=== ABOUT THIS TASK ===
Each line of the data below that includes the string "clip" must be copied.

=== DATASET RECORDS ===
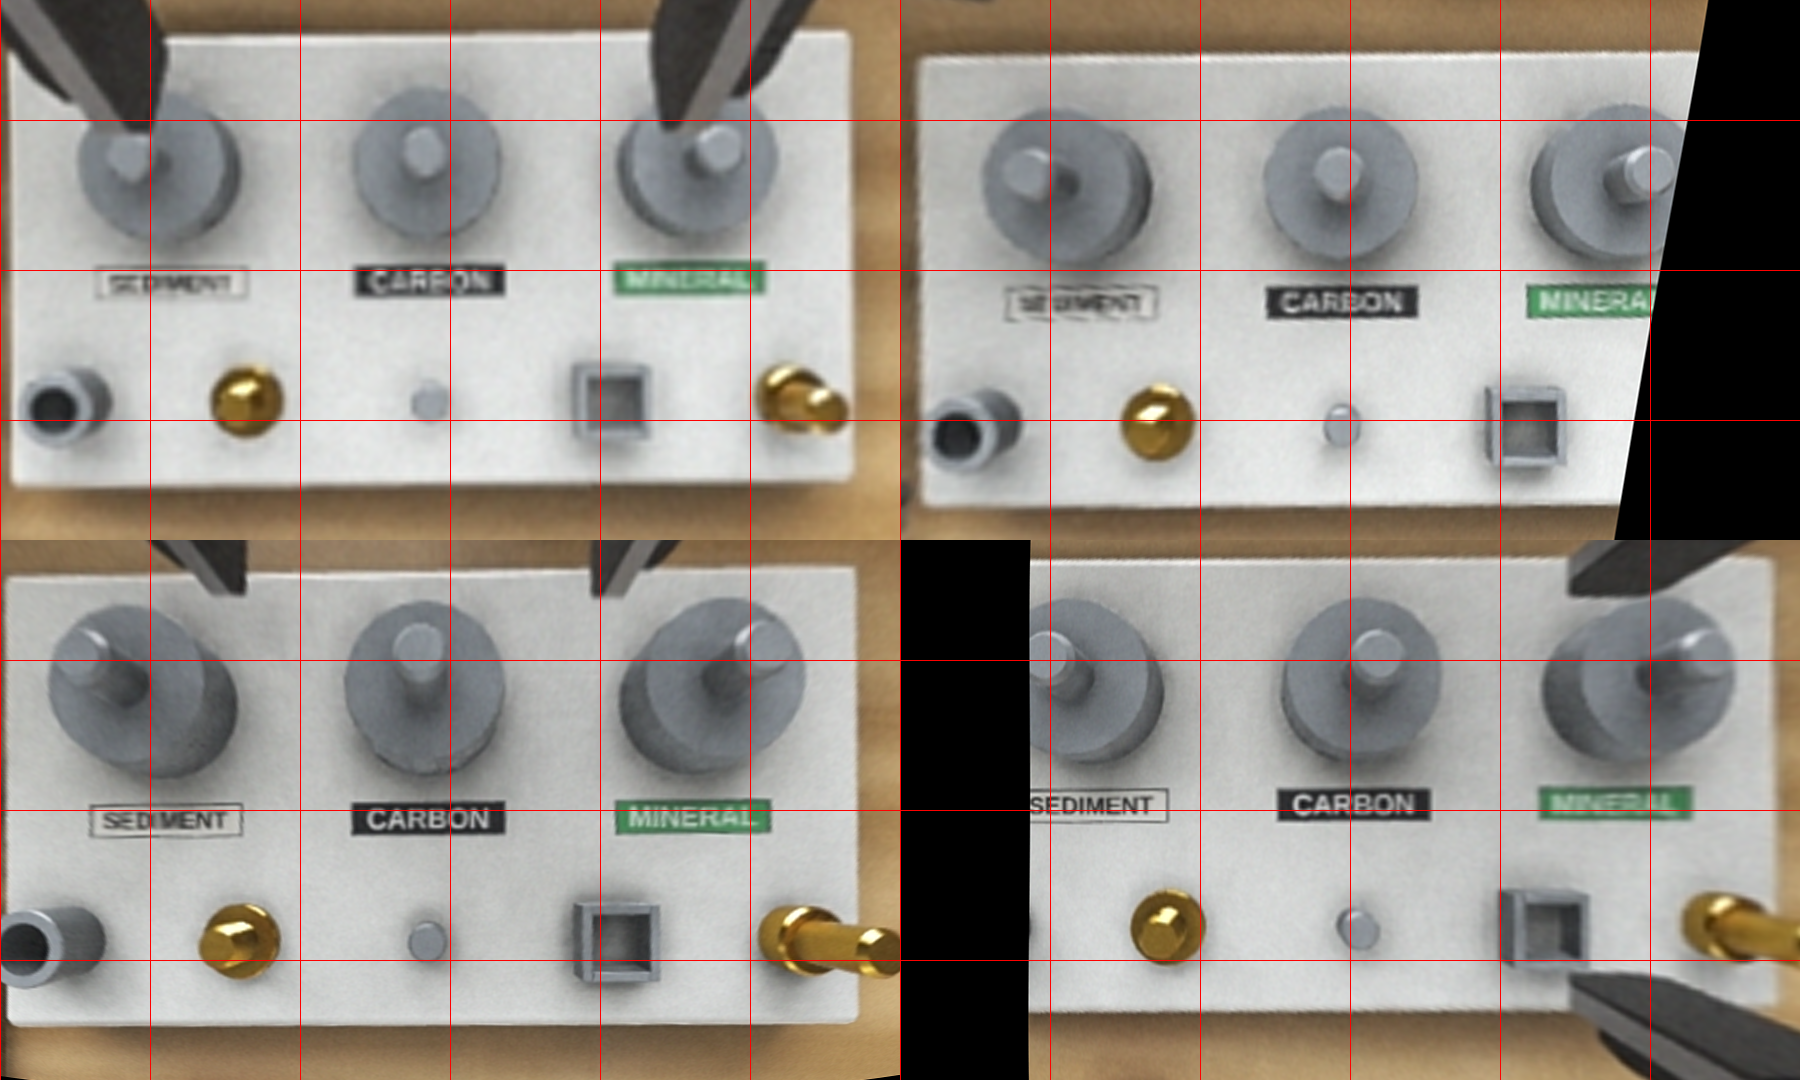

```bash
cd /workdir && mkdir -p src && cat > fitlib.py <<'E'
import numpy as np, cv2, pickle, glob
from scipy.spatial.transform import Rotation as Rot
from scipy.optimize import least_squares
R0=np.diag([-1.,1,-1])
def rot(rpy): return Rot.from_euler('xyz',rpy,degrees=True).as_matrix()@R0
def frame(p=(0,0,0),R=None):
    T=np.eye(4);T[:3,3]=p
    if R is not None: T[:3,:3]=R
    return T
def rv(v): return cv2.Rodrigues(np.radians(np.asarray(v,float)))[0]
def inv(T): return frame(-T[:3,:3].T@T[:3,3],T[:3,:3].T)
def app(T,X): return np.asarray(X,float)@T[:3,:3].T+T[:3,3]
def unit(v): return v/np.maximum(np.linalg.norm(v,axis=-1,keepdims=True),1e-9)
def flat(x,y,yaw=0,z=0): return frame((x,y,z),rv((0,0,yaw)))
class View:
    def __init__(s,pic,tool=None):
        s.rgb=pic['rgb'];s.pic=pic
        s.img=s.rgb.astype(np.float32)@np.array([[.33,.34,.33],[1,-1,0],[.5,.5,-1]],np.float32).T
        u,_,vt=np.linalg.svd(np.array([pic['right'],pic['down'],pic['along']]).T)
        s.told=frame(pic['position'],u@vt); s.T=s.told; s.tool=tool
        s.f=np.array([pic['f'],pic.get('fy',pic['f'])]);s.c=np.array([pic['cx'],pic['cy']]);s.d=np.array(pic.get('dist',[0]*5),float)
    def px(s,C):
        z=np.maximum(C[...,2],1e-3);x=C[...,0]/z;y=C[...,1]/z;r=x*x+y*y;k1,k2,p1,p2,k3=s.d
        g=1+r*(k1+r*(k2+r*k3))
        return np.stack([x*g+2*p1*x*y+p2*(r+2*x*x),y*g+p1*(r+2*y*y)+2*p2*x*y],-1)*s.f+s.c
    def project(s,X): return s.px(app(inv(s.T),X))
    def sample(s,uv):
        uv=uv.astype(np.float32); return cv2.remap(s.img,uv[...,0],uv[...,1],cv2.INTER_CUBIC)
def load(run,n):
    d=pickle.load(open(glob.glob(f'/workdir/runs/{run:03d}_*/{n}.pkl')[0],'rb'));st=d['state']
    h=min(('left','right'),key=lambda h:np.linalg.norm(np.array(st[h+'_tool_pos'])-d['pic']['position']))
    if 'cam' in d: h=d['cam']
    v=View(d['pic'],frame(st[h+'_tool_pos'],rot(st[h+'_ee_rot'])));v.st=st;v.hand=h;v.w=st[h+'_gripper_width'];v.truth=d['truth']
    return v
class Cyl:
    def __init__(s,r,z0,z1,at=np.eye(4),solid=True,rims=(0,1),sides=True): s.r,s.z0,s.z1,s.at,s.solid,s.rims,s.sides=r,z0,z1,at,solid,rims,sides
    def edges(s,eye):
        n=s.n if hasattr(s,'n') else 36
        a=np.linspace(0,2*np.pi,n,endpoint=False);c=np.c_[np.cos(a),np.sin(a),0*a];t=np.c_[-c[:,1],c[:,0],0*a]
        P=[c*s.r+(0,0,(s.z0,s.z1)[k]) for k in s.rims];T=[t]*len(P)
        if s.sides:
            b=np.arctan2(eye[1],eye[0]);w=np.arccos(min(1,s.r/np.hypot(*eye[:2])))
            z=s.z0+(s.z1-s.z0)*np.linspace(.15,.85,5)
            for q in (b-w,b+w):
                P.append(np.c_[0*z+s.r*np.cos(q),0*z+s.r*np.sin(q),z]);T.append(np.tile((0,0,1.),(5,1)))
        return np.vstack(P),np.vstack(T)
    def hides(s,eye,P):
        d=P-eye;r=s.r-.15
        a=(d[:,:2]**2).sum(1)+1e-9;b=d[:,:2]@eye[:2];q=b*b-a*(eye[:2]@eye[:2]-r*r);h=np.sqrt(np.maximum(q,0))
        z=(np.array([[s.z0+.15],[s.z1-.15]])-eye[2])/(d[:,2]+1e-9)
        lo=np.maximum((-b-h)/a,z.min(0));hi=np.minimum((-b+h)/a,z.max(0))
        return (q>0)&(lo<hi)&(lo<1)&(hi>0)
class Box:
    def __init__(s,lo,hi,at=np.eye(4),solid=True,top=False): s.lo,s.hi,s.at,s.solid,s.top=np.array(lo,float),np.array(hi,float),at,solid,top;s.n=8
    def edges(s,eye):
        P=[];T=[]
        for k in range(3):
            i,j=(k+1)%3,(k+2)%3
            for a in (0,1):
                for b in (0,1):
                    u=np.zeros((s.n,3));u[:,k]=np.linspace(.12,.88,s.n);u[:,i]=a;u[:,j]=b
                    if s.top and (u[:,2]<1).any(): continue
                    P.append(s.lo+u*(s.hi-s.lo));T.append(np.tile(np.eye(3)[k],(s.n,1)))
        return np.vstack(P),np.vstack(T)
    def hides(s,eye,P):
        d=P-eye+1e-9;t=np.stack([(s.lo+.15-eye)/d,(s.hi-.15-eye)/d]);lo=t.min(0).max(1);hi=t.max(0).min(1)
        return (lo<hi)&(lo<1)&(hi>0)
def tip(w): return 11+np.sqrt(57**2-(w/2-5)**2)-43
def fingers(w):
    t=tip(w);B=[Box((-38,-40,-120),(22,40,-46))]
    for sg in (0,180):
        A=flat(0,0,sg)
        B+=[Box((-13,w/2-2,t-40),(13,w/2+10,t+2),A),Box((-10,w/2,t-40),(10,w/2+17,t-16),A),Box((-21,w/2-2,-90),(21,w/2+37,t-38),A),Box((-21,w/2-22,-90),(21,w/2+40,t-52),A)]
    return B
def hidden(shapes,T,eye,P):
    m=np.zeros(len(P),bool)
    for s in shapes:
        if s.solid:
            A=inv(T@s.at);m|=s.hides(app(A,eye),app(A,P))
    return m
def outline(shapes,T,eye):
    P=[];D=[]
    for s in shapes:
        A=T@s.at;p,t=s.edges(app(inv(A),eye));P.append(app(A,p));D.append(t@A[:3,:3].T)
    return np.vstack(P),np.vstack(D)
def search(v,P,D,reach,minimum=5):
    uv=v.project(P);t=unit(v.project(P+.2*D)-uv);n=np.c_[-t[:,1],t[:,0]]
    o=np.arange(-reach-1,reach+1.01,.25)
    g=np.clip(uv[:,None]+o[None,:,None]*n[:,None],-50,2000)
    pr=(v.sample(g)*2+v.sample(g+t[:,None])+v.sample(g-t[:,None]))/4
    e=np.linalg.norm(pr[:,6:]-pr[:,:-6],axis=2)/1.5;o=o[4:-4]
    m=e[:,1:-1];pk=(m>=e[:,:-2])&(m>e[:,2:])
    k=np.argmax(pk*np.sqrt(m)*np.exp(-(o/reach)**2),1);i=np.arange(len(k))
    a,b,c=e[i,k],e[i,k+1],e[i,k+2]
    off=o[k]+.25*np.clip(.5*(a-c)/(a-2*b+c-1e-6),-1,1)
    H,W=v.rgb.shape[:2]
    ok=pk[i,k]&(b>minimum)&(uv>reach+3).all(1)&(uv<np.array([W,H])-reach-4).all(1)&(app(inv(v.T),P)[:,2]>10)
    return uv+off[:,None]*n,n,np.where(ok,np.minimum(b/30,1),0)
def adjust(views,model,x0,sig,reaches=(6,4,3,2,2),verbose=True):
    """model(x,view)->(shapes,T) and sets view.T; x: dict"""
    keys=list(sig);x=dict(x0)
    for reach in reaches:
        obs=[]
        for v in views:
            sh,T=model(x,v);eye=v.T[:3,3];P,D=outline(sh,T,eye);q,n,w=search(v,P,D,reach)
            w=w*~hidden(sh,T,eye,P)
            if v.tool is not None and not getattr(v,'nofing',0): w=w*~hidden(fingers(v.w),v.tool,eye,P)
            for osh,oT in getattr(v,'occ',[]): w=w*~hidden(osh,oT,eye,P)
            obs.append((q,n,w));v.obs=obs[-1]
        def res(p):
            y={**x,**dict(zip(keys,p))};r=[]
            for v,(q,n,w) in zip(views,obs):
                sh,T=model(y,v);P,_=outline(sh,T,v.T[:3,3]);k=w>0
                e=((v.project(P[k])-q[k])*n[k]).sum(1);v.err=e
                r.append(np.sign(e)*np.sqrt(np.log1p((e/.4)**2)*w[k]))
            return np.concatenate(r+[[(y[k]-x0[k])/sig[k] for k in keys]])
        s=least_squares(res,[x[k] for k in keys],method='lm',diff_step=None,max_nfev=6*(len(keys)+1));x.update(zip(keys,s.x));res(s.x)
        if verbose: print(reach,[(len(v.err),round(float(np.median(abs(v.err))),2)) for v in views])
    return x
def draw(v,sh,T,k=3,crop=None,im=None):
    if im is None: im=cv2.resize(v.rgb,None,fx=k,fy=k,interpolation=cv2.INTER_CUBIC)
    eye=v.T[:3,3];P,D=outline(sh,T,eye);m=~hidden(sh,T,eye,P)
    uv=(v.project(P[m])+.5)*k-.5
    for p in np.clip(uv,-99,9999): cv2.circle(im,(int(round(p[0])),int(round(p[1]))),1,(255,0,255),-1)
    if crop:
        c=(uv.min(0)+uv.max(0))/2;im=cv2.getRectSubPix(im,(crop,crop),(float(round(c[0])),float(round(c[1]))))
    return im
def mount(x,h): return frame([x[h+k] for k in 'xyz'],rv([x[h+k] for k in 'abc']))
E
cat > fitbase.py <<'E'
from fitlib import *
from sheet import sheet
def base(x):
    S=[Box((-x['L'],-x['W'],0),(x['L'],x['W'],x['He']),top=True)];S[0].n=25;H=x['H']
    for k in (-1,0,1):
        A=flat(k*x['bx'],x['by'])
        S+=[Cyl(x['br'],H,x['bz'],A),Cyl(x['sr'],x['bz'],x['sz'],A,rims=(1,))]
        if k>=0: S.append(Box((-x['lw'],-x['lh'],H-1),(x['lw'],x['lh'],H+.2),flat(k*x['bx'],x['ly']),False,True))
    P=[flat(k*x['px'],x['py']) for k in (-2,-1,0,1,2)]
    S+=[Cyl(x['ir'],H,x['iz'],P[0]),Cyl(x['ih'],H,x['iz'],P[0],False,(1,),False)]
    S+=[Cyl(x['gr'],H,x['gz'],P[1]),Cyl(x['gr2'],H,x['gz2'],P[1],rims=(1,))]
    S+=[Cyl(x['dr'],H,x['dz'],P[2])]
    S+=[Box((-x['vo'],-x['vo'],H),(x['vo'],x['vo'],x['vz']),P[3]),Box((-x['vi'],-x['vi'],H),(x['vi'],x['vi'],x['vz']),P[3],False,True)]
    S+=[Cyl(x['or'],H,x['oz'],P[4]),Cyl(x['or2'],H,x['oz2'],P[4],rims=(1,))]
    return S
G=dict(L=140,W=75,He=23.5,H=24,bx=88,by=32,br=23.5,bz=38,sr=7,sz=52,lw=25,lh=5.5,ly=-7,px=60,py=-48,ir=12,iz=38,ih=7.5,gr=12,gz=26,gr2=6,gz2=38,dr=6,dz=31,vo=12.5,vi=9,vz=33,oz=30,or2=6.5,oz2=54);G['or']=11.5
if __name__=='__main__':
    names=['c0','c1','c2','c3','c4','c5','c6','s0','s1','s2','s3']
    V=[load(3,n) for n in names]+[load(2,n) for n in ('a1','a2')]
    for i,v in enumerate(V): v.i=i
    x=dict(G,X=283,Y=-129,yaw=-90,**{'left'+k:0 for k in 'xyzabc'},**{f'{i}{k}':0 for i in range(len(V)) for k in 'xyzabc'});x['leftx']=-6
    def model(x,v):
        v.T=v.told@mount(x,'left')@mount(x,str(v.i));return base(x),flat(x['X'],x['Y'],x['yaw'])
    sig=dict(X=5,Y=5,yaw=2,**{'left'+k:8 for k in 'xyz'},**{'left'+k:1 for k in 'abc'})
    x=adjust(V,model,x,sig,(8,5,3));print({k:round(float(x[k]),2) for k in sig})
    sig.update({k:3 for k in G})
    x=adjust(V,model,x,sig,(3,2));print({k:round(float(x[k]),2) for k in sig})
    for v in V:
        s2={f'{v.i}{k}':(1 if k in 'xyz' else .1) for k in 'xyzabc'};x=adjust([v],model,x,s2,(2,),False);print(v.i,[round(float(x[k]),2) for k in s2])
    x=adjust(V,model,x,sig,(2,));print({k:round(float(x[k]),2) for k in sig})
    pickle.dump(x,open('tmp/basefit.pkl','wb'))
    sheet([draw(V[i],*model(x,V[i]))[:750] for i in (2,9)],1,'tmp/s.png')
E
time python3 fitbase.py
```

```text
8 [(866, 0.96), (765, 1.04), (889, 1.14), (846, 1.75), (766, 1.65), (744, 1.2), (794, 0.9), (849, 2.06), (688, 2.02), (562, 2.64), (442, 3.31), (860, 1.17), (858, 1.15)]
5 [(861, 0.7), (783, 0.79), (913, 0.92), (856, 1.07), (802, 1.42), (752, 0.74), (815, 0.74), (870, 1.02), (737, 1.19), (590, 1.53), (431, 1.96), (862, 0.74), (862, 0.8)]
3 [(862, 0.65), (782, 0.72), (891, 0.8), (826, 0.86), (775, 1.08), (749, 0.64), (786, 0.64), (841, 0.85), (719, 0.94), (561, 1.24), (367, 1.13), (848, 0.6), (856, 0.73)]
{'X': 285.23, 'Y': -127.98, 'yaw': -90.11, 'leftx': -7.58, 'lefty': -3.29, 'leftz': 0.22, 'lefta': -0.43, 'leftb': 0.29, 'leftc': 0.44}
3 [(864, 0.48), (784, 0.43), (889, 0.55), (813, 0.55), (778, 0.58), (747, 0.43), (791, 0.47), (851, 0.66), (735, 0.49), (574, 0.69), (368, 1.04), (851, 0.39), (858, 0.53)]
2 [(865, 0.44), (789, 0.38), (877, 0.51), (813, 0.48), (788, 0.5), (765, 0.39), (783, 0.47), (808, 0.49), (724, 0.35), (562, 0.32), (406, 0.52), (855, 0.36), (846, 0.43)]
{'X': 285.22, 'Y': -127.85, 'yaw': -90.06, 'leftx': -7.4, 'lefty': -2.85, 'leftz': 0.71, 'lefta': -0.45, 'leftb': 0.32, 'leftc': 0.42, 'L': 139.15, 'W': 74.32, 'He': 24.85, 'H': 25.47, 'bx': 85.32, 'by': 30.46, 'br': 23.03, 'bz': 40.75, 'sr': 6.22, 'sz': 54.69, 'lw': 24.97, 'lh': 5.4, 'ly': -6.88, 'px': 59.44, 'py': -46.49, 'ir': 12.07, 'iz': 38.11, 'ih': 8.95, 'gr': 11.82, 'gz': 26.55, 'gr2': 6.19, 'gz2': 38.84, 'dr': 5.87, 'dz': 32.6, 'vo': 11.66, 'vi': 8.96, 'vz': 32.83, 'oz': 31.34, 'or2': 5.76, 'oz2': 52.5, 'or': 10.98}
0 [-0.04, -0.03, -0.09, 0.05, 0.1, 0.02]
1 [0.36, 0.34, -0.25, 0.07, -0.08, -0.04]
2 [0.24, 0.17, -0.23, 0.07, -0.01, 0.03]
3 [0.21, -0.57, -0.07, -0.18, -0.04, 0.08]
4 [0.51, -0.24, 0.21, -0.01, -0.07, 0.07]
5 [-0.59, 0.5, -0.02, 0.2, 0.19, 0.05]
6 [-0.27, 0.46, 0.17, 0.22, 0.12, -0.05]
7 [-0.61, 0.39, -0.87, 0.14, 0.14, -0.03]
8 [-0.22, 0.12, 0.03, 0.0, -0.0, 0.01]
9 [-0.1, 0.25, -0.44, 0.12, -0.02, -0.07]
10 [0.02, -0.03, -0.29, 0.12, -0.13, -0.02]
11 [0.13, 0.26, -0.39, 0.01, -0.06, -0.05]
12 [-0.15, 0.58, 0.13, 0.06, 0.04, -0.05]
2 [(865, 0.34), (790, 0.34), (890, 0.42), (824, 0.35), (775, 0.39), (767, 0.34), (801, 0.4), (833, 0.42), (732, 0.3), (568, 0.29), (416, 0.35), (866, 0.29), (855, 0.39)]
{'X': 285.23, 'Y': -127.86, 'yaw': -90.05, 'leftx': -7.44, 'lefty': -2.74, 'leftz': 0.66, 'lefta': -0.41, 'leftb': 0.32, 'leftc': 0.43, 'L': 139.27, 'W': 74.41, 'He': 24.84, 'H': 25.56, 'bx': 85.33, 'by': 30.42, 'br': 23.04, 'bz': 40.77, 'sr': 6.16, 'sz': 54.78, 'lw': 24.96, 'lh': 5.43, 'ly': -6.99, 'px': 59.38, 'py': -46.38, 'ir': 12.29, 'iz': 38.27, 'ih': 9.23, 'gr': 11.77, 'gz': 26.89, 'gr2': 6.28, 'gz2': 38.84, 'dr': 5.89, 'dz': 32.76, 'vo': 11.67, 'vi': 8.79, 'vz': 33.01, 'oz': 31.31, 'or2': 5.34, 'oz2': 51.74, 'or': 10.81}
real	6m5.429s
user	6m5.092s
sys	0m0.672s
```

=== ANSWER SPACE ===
    g=np.clip(uv[:,None]+o[None,:,None]*n[:,None],-50,2000)
    off=o[k]+.25*np.clip(.5*(a-c)/(a-2*b+c-1e-6),-1,1)
    for p in np.clip(uv,-99,9999): cv2.circle(im,(int(round(p[0])),int(round(p[1]))),1,(255,0,255),-1)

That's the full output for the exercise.